Once you have successfully passed all required exams and your license application has been approved, you will be an officially licensed insurance agent in Kansas.

At this point, there are four main steps that we recommend new insurance agents to take:

  1. Obtain Any Relevant Securities Licenses: If you’re planning on selling advanced life insurance products, you’ll need to pass the Securities Industry Essentials (SIE) exam and obtain the relevant securities licenses (e.g., Series 6, 7, and 63).
  2. Choose a Means of Selling: You’ll have to decide whether you’d prefer working as a captive agent employed by one company, or running your own business as an independent agent.
  3. Develop Your Marketing Approach: To succeed as an insurance agent, you’ll need to adopt a marketing approach that’s effective for you. Finding and sticking to a niche, as well organizing all client appointments for the start of your week, are two great ways to do this.
  4. Keep Your License Valid: In Kansas, insurance licenses must be renewed biennially, with renewals due on the last day of your birth month. To do this, you will need to complete your license type’s specific continuing education requirements.

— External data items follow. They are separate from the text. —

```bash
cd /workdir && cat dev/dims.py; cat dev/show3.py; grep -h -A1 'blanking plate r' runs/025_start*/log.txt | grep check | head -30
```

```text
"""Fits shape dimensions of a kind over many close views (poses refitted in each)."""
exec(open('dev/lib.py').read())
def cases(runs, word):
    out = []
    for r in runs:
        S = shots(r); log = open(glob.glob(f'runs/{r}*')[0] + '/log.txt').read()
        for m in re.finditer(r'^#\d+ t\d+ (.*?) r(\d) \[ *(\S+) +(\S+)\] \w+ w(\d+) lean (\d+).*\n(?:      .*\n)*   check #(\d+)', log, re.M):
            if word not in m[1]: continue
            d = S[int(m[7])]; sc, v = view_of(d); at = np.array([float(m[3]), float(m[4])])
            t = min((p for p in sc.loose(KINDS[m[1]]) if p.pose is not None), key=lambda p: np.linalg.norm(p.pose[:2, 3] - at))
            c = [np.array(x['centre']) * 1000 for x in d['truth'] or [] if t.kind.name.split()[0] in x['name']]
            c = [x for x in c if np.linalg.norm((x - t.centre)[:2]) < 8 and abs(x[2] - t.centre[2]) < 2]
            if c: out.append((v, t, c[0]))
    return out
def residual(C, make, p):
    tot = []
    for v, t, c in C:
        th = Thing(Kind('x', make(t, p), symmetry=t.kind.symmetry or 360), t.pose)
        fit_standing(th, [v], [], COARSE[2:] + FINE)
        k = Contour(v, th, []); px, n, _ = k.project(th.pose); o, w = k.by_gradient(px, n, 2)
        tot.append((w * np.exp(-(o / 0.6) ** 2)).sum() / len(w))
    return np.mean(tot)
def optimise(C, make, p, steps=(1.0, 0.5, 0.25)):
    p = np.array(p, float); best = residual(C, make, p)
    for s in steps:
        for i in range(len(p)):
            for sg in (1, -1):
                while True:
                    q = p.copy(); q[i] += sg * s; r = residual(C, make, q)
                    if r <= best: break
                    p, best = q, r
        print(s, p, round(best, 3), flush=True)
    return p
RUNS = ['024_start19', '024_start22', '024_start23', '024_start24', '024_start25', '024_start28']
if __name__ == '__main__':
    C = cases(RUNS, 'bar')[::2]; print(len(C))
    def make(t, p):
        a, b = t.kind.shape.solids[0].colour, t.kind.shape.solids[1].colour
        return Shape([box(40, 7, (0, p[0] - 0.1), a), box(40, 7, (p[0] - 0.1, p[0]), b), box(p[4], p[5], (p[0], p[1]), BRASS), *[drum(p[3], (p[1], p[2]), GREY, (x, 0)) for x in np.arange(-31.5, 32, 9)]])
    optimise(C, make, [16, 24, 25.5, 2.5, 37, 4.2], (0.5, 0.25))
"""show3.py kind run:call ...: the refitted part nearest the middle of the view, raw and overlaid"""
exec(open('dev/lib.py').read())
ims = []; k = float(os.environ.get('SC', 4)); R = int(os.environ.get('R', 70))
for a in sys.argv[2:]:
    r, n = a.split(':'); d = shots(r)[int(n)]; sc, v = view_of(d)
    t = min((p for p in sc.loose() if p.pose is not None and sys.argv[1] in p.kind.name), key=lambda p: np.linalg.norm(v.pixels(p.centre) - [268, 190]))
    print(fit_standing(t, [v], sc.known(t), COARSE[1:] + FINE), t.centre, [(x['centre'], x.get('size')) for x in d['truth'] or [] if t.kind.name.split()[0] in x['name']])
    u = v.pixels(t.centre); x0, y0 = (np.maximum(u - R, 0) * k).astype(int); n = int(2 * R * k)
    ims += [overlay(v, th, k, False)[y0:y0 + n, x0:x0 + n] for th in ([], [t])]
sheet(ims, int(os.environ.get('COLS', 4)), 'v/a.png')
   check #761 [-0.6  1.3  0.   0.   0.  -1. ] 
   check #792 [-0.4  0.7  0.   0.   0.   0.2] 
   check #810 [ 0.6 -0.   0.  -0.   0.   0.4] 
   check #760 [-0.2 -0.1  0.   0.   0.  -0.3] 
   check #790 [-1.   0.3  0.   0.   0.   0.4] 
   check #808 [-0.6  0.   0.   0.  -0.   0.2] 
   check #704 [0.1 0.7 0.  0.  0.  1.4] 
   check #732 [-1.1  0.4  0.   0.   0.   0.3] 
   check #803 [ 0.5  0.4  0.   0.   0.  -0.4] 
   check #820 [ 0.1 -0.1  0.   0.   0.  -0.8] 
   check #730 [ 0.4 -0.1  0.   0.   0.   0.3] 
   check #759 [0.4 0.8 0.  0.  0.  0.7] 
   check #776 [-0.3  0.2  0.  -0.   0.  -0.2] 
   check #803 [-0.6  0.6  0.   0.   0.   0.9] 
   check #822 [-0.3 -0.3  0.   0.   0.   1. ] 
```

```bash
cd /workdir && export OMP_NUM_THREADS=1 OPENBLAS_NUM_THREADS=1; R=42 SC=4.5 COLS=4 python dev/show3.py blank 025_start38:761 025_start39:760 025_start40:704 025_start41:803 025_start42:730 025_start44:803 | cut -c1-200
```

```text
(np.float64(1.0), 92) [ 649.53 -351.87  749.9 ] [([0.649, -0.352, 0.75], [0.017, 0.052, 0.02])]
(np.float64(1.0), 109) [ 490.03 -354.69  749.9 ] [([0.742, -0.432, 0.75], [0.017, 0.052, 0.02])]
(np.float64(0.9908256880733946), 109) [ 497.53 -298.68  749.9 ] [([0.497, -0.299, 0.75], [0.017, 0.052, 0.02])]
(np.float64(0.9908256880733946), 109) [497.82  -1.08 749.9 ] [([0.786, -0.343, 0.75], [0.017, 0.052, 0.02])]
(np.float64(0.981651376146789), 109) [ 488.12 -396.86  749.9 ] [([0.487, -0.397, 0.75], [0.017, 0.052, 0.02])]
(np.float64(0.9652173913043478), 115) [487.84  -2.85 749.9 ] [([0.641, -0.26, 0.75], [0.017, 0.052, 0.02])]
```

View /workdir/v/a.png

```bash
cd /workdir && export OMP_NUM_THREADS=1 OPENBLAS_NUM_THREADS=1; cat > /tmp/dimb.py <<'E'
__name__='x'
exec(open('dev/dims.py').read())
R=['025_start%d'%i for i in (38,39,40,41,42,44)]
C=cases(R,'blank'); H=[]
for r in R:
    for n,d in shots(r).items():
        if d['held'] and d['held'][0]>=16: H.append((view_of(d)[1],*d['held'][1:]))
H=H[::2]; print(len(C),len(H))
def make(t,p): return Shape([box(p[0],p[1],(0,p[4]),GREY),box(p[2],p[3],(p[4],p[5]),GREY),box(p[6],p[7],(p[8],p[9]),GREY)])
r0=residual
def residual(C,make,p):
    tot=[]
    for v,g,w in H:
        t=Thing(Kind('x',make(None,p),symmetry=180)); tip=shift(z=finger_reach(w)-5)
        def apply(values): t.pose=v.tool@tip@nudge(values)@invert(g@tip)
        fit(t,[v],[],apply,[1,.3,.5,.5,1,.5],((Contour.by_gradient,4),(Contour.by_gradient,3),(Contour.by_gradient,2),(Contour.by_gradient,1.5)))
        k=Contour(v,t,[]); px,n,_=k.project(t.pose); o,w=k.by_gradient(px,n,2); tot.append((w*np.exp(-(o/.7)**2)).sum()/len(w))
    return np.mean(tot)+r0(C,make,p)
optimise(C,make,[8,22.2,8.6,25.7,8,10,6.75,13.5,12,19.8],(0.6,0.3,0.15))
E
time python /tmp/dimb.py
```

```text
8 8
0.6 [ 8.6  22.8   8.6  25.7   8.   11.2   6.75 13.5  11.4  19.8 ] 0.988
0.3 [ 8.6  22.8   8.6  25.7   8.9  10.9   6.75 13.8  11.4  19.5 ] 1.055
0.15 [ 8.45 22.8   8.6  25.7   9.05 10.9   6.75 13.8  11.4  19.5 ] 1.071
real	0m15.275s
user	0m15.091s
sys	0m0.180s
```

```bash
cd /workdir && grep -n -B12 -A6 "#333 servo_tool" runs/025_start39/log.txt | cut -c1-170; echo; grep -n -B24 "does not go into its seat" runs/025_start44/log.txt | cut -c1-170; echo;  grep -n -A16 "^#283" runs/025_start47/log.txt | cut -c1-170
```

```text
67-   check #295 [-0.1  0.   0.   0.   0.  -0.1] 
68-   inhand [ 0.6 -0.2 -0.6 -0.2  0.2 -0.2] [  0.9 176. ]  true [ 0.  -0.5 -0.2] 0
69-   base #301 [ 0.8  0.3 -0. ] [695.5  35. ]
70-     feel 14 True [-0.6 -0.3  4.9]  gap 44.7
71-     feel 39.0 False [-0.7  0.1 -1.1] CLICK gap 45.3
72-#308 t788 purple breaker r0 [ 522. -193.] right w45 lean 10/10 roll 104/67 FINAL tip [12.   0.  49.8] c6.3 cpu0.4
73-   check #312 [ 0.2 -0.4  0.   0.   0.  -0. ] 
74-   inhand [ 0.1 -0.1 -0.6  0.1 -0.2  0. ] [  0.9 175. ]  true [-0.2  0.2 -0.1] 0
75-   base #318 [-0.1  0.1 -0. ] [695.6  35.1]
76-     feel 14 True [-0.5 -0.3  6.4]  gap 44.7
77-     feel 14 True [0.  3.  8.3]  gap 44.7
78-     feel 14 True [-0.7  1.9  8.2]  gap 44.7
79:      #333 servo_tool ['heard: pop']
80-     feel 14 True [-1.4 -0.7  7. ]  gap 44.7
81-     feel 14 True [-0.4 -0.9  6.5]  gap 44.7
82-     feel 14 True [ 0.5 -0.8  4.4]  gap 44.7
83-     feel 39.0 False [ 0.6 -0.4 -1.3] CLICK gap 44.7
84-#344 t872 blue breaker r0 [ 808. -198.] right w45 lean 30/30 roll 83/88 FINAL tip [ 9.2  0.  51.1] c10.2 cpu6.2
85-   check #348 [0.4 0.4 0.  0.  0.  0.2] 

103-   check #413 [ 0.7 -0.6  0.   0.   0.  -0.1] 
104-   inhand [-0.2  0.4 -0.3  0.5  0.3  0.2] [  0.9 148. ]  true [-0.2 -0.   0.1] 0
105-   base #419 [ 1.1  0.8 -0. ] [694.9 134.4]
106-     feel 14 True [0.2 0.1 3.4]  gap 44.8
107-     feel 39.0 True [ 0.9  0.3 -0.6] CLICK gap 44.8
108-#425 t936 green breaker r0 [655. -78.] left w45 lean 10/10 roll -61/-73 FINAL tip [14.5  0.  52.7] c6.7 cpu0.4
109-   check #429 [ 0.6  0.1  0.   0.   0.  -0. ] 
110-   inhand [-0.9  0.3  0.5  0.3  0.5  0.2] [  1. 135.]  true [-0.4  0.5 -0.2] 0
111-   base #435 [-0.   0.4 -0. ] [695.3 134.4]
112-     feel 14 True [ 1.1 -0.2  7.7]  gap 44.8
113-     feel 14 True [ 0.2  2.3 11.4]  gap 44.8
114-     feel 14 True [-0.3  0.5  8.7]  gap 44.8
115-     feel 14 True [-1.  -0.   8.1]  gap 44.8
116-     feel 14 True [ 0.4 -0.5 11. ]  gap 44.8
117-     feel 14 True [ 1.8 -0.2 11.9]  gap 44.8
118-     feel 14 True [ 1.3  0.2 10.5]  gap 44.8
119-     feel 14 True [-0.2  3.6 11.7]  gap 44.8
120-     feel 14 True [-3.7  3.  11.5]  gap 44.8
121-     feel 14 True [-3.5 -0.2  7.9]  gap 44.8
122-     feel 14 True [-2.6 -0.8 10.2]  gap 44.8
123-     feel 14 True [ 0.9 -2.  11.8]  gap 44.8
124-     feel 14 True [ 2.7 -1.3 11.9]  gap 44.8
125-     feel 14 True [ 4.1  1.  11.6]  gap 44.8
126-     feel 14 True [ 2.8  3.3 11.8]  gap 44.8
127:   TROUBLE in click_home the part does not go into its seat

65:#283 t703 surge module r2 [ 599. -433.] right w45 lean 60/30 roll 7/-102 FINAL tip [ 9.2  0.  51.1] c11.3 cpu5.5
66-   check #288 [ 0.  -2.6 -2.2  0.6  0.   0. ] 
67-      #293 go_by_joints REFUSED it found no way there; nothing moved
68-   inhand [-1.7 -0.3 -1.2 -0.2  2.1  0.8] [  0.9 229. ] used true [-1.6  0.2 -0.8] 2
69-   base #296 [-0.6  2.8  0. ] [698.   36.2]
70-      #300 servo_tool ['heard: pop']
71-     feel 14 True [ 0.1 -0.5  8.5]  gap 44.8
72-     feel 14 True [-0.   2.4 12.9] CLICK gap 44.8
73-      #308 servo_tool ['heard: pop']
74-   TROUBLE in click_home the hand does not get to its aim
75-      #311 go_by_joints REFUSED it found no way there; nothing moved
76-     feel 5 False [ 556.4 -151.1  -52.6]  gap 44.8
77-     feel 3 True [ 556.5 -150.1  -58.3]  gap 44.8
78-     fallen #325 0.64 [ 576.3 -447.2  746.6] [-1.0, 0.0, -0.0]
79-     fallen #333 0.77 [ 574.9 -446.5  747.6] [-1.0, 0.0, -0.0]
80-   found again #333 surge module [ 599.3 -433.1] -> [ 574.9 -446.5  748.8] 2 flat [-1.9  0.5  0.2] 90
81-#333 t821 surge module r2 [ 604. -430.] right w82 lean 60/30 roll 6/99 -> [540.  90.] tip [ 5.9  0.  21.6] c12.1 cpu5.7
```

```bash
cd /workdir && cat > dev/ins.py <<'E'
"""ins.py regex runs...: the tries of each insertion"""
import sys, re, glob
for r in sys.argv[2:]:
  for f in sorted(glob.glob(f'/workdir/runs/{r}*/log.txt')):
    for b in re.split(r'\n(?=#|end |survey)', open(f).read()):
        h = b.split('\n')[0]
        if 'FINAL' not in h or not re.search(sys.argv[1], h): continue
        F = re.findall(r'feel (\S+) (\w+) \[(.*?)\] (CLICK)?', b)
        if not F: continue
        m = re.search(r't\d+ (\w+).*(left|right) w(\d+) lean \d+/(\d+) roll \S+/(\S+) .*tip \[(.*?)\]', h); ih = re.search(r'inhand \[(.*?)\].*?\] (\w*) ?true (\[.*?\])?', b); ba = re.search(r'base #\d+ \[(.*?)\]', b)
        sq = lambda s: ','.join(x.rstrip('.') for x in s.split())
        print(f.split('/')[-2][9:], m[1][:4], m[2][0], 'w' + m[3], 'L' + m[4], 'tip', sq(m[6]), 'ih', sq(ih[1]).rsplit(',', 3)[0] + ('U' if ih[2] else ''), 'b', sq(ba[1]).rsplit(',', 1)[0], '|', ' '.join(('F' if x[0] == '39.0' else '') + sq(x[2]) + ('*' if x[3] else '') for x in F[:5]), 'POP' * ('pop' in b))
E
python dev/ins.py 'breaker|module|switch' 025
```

For a more in-depth look at each one of these steps, check out our Steps After Getting Your Insurance License guide.

Kansas Department of Insurance Contact Information

Mailing Address:
1300 SW Arrowhead Rd.
Topeka, Kansas 66604

Phone: (785) 296-3071

Fax: (785) 368-7019

Email: KDOI.Licensing@ks.gov

Website: https://insurance.kansas.gov/

License Search: Kansas Insurance License Search and Lookup

Kansas Insurance License FAQ

Will I need to renew my insurance license in Kansas?

Yes, in Kansas, insurance licenses must be renewed every two years. To do this, you will need to complete a certain number of continuing education hours, which will depend on your license type.

How long does it take to get an insurance license in Kansas?

The time it takes to obtain an insurance license in Kansas can vary, and will ultimately depend on how long it takes you to complete all applicable licensing requirements. Generally speaking, your license should be issued within three to five weeks following your application — assuming that there are no complications. For more information, you can have a look at our state-specific Insurance Licensing guide.

How much does the Kansas insurance license cost?

To secure a resident insurance license, you will need to pay between $57 and $64 per exam. In addition, you will be required to pay a $50 fee for a criminal history background check, which is required for all applicants. Finally, you will need to pay a $15 application fee to the Kansas Insurance Department, which covers the administrative cost of your license application. If you purchase a pre-licensing course (recommended), you’ll likely spend an additional couple hundred dollars.

Is the Kansas insurance license exam hard?

The difficulty of each Kansas insurance license state exam will ultimately depend on your individual preparation and basic insurance product knowledge. Keep in mind that all Kansas exams contain multiple-choice questions and require a passing score of 70%. For more information, see our Kansas Insurance License article.

How do I get my insurance license in Kansas?

In order to get licensed as an insurance agent in Kansas, you will need to obtain a tax clearance, sit and pass the applicable exam, complete a fingerprinting check, and submit an insurance application through the National Insurance Producer Registry (NIPR). Though not required, you will likely also want to purchase a pre-licensing education course when starting out.